Luego se levanta del poyo en el que estaba sentada y se aleja refunfuñando, se vuelve a mirarme y desde la lejanía me manda un gesto de cariño. “Ay, Candelitas, ¡cualquier día te exterminan!”

En los ratos que echa charlando conmigo, como el que acaba de echar esta tarde, me habla de tiempos pretéritos y de cuando en casa criaban varias camadas de pollos. De cómo le gustaría volver a tener una vaca más y un par de cerdos; quizá algunos conejos y desde luego cuatro o cinco ovejas… Es decir, “volver a la vida de antes”, precisa. Volver a vivir como vivían sus padres, abuelos, bisabuelos…

“¡Pero eso se acabó! ¡Se acabó! ¡Se acabó, Candelitas!”. Porque ahora, me explica dominada por la rabia, necesitas un capital para vivir en un pueblo. Olvídate, continua, de pensar en autoabastecerte y disponer de los productos que la naturaleza te ofrece. Olvídate de tener animales domésticos para el gasto diario. “¡Necesitas montar una industria!”, restalla, volviendo a excitarse. Te exigen que comprar maquinaria, levantar una nave industrial, construir acomodos acondicionados como se fueran habitaciones de hotel.

La abuela Delfina, rumia que te rumia, me mira compungida y me asegura que cualquier día me quitan de en medio. “¡Y yo no podré hacer nada por ti, porque ellos son los que mandan!” De modo que me alecciona para que tenga cuidado y la precaución de esconderme si veo a alguien trajeado llegar con un maletín. Hija, Candelitas, te harán desaparecer como desaparecieron los perros, los burros, los pájaros, las vacas de los corrales, los marranos, las huertas en las que sembrábamos de todo…

“¡Fíjate ahora! En cuanto te descuidas te cascan una multa de 3.000 € por haber plantado patatas donde no debías; o sea, donde ellos –¡Ellos, esos monstruos de la ciudad!– consideran que, según el satélite que nos vigila, ese terreno es de secano y ha de quedarse machorro, cuando durante generaciones y generaciones ha sido siempre un huerto feraz.
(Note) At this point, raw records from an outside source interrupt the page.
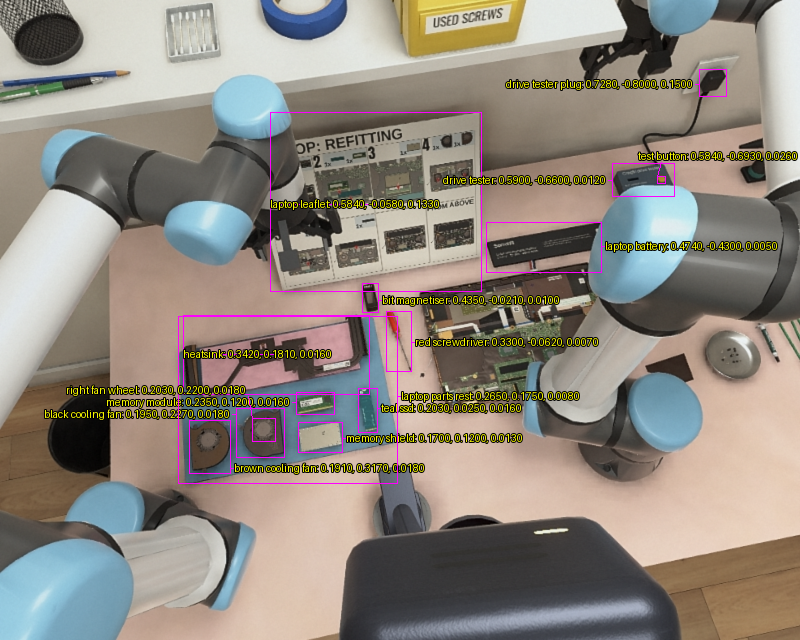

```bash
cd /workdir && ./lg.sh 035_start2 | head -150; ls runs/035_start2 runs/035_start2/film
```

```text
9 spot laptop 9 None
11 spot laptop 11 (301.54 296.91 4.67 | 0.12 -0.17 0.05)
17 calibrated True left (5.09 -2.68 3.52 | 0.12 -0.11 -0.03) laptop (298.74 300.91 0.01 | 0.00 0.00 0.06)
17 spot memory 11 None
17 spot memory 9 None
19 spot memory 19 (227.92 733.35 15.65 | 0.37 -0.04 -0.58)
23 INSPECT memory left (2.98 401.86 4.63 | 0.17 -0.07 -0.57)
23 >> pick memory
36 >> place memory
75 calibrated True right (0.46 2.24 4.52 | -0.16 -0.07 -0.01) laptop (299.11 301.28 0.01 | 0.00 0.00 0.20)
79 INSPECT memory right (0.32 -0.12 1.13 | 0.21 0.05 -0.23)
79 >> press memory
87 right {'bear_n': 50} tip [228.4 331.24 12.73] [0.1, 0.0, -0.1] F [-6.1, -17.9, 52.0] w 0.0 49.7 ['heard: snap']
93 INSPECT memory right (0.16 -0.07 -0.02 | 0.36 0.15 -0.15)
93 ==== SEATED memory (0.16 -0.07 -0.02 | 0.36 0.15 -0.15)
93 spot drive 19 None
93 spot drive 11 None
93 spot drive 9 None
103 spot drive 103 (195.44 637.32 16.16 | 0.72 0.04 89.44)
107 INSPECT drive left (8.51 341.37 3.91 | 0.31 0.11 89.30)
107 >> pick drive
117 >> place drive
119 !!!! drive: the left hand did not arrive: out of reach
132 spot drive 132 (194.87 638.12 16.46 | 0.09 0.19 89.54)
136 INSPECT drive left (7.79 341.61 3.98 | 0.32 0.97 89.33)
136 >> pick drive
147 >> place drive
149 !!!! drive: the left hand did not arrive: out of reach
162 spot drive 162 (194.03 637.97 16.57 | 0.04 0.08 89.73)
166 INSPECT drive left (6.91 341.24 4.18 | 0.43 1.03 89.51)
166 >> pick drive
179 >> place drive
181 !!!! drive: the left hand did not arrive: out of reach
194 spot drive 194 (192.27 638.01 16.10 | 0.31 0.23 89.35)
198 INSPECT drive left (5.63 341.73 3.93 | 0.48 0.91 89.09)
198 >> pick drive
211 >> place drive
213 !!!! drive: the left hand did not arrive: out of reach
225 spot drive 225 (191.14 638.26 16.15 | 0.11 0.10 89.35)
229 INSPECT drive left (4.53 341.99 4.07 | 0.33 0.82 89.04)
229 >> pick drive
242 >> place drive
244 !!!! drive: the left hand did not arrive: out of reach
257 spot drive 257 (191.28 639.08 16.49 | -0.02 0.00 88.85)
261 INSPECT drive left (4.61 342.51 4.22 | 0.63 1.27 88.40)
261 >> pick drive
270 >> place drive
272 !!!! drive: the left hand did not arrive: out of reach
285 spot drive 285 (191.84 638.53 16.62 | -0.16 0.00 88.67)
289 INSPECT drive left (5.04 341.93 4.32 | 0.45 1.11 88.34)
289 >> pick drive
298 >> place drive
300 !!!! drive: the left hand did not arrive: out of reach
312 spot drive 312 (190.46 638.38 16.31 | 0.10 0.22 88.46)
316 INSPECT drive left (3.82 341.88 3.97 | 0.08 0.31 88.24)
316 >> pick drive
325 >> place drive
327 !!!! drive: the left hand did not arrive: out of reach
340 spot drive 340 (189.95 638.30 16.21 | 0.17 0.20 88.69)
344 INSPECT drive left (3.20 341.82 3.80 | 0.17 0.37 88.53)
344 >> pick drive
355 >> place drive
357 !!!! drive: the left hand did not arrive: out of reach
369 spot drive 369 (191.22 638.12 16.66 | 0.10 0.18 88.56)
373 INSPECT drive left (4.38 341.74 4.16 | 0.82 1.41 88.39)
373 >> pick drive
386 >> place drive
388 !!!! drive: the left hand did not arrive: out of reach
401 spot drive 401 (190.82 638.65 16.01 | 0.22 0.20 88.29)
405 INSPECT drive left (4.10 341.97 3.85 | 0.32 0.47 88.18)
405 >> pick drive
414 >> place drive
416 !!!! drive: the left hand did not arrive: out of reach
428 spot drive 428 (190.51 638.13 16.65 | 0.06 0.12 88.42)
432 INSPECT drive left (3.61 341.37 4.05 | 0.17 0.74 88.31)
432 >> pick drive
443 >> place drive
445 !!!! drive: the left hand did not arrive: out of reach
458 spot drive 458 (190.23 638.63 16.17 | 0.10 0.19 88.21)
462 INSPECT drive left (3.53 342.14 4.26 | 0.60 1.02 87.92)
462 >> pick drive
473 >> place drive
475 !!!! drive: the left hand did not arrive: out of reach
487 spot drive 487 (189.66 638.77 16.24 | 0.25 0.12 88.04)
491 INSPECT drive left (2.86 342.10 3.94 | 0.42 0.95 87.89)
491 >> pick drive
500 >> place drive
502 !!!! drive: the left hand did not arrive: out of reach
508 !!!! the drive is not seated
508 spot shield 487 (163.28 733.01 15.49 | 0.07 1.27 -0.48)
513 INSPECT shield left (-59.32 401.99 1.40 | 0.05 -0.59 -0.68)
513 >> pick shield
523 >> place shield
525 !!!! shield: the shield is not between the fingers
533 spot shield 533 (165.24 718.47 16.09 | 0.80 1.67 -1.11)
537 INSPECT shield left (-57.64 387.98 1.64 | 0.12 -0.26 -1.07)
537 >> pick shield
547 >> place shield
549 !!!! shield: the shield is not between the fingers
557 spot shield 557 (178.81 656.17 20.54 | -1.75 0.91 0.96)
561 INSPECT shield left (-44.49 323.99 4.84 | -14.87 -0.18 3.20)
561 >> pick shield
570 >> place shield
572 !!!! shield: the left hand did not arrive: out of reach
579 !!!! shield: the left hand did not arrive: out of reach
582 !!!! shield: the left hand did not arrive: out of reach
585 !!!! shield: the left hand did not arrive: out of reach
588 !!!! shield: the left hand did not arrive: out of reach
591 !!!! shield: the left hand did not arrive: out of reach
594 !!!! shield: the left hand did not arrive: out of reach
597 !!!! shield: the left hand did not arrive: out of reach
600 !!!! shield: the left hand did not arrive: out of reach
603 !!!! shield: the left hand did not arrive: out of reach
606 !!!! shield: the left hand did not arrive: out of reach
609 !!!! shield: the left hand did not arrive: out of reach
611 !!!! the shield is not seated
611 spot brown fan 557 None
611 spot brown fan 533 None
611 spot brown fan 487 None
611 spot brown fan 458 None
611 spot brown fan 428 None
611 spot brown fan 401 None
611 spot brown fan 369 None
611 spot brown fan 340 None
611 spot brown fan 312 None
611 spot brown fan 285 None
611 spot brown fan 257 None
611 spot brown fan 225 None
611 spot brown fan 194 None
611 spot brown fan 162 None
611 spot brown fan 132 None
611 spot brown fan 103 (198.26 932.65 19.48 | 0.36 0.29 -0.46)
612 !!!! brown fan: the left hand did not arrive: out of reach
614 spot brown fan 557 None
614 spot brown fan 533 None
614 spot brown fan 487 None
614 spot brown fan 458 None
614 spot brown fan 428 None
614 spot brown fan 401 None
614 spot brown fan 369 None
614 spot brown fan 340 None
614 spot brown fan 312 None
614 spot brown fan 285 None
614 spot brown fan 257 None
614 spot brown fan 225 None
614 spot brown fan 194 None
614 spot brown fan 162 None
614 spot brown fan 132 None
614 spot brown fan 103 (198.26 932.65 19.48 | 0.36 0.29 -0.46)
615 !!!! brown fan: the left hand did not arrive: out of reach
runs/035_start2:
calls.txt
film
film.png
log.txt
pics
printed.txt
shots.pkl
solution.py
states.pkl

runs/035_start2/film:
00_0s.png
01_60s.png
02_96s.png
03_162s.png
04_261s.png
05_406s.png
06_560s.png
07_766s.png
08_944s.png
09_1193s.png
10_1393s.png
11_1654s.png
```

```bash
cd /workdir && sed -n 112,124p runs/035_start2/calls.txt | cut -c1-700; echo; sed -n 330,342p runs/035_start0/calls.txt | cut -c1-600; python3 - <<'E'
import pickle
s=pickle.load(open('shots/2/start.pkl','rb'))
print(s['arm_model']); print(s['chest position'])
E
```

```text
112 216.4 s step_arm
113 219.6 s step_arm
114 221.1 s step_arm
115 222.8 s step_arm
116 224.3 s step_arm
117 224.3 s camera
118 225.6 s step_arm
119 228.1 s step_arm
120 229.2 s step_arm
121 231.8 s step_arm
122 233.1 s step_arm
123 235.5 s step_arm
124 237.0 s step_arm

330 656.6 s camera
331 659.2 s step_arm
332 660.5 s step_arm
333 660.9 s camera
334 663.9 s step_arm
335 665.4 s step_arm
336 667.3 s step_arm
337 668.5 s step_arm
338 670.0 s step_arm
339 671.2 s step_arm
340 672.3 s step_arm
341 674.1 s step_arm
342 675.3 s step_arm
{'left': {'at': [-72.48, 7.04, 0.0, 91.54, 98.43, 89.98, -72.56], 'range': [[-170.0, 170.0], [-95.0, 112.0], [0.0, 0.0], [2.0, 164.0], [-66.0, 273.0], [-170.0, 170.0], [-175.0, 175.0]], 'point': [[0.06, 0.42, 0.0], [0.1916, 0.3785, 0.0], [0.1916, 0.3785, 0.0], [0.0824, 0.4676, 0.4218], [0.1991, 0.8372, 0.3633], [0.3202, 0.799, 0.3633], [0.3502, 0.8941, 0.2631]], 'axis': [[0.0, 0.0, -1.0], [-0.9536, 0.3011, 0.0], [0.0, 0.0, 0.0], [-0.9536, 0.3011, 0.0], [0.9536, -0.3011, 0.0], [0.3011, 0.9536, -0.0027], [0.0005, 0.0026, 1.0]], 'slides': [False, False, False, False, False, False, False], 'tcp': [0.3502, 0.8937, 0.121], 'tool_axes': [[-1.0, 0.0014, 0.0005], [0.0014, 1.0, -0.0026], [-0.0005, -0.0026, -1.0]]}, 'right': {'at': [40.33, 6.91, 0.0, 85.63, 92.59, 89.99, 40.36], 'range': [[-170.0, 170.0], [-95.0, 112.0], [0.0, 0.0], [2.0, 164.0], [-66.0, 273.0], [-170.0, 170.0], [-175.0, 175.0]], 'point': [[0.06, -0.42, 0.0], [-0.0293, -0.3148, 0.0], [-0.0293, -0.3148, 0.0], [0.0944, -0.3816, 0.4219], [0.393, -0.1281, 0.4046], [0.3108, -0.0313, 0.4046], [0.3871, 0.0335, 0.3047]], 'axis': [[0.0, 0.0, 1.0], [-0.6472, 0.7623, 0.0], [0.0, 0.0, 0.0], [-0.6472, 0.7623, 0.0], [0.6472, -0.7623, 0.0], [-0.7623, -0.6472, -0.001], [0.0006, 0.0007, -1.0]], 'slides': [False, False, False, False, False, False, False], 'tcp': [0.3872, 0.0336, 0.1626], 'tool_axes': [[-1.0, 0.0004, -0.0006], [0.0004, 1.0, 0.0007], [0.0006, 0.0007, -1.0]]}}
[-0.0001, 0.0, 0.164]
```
Bueno, os dejo por hoy. Ya me desahogado. Pero la cosa pinta mal. Por lo que se ve, solo les interesa la España vacía para montar sus granjas gigantescas que todo lo pudren y corrompen. Cárceles en las que miles de cerdos, cabras, gallinas, ovejas, ranas… ¡Sí, ranas! viven hacinadas cuando a su alrededor hay centenares de hectáreas por las que no campa ni un alma. ¡Oh, paradoja! Prefieren las cárceles, a propiciarnos salud y libertad para los que aún resistimos aquí.

“¡Anda que les den!”, concluye mi dueña antes de alejarse, remangándose el mandil, al tiempo que se agacha, mete la mano en el nidal, y retira, aun caliente, el último huevo que acabo de poner.

 

 

 

6 comentarios Añade el tuyo
    1. Me gustaría conocer a Candelitas, antes de que la fumiguen. Seguro que tiene muchas cosas que contarme.
      Gracias Joaquin.
      Hay que ver, la suerte que tienes, con las amistades tan diversas que te realcionas.
      Amigo Albert. Tu no tengas ninguna prisa, que de todas formas va a llegar y yo espero que sea dentro de mucho.

  1. Que alegría leerte y un relato tan de pueblo. Yo he soñado con poner un gallinero en mi casa del pueblo…. No me dejan.

    Un abrazo

  2. Cuanta razón tienes!!! Es tremendo lo difícil q se lo ponen a los agricultores o a los habitantes. Partido rural para las próximas Europeas!!!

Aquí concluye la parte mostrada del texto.